Мы стали торговаться из-за этой марихуаны, и порешили, что каждому отойдет отдельная сигарета, хотя Кирилл настаивал на совместном раскуривании обеих, но я грозился, если он не согласится, вообще не показать, где лежат сигареты.

– Каждый что захочет, то и станет со своей сигаретой делать, – сказал я, – хоть выбрось или в жопу засунь.

После этого мы поднялись в мастерскую.

Я пошел в кабинет и достал из коробки сигареты, и мы вернулись в кухню. Я дал ему причитающуюся ему сигарету, а свою я тотчас закурил. Она оказалась на удивление крепкой – я такой еще не пробовал. Когда я дососал ее – толстую и жирную – до конца, так что уже не держали ногти, я только и смог, что преодолеть с трудом путь в шесть-семь метров до дивана и свалиться в галлюцинациях.
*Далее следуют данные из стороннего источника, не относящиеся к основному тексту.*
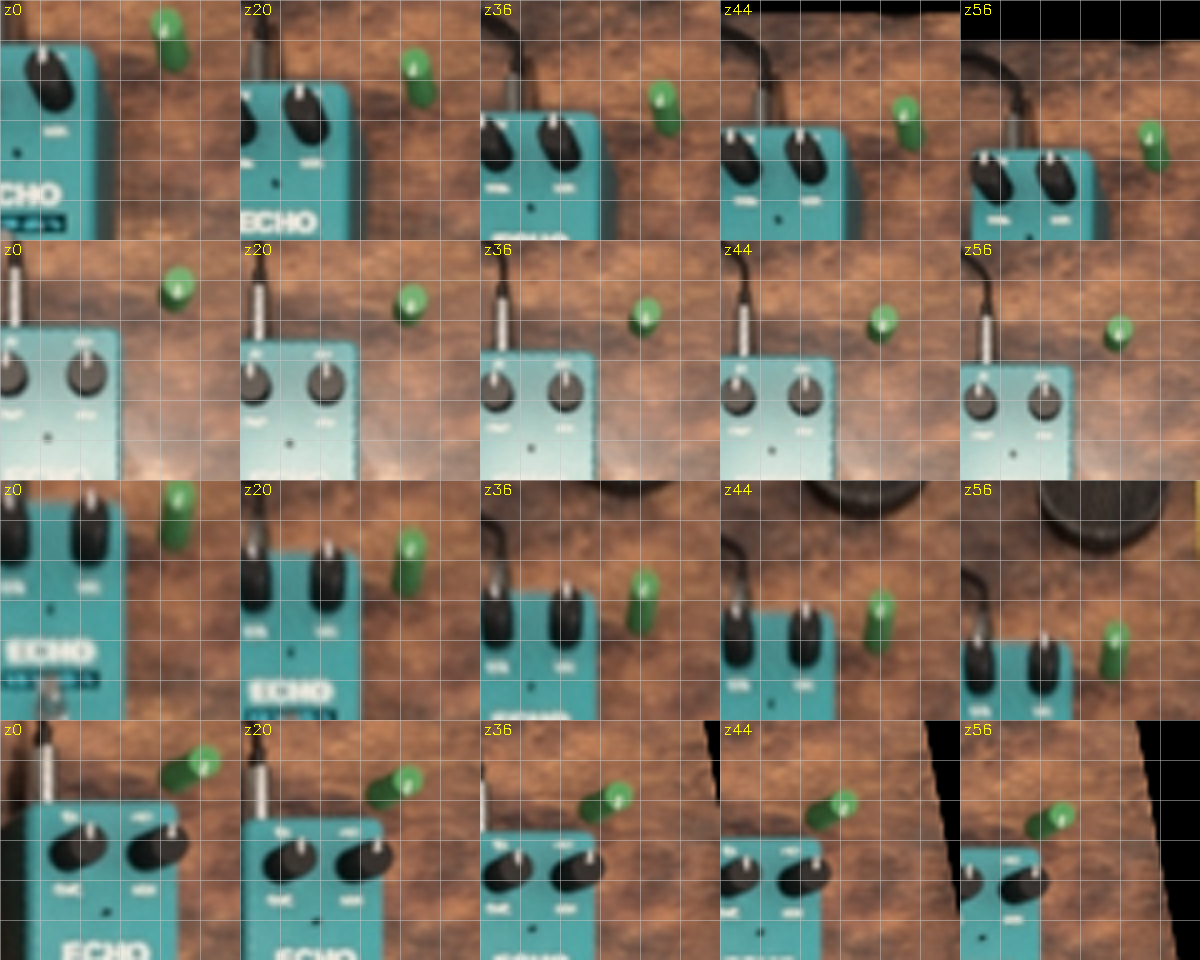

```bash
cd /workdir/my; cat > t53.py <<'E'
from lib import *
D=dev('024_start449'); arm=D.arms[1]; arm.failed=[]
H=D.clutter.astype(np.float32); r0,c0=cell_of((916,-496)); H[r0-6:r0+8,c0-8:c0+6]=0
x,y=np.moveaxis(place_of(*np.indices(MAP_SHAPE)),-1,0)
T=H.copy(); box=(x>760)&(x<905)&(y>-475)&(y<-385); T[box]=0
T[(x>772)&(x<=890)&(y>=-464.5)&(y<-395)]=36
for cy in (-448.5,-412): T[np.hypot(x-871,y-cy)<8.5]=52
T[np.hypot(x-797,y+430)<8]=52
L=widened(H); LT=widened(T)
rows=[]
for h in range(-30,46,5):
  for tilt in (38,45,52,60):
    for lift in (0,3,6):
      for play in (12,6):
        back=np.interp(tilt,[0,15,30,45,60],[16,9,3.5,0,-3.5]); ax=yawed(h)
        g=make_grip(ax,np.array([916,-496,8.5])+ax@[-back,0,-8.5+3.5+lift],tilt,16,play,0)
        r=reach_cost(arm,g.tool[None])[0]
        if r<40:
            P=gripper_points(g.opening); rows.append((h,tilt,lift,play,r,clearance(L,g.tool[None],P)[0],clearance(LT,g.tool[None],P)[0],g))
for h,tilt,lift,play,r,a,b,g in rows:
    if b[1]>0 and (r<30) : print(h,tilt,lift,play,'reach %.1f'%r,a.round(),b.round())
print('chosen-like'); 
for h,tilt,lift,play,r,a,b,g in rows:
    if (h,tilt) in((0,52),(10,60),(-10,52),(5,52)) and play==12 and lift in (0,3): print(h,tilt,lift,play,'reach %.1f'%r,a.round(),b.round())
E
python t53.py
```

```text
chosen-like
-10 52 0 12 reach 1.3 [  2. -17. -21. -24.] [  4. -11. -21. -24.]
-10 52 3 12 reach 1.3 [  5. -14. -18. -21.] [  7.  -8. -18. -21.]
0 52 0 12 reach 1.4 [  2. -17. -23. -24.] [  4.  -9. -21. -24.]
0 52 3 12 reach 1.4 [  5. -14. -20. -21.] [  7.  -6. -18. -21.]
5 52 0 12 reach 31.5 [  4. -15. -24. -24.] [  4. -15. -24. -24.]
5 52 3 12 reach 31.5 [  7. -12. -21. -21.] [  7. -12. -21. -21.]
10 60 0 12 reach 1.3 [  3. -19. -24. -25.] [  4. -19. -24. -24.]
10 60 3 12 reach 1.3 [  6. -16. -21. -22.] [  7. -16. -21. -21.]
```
Я слышал все, что происходило в мастерской, и в то же время видел сны, причудливые, составленные из прошлого и никогда не бывшего. Какая-то бесноватая девушка пыталась открыть какую-то коробочку, в которой жило мыслящее существо. Растрепанная, она склонялась над коробочкой, грызла ее, но не могла открыть. Наконец какой-то хитростью, повернув механическое приспособление, бесноватая открыла коробочку, и из нее вылилась вонючая бурая жидкость, похожая на сперму – существо было убито, я испытывал ужас, а бесноватая скалилась.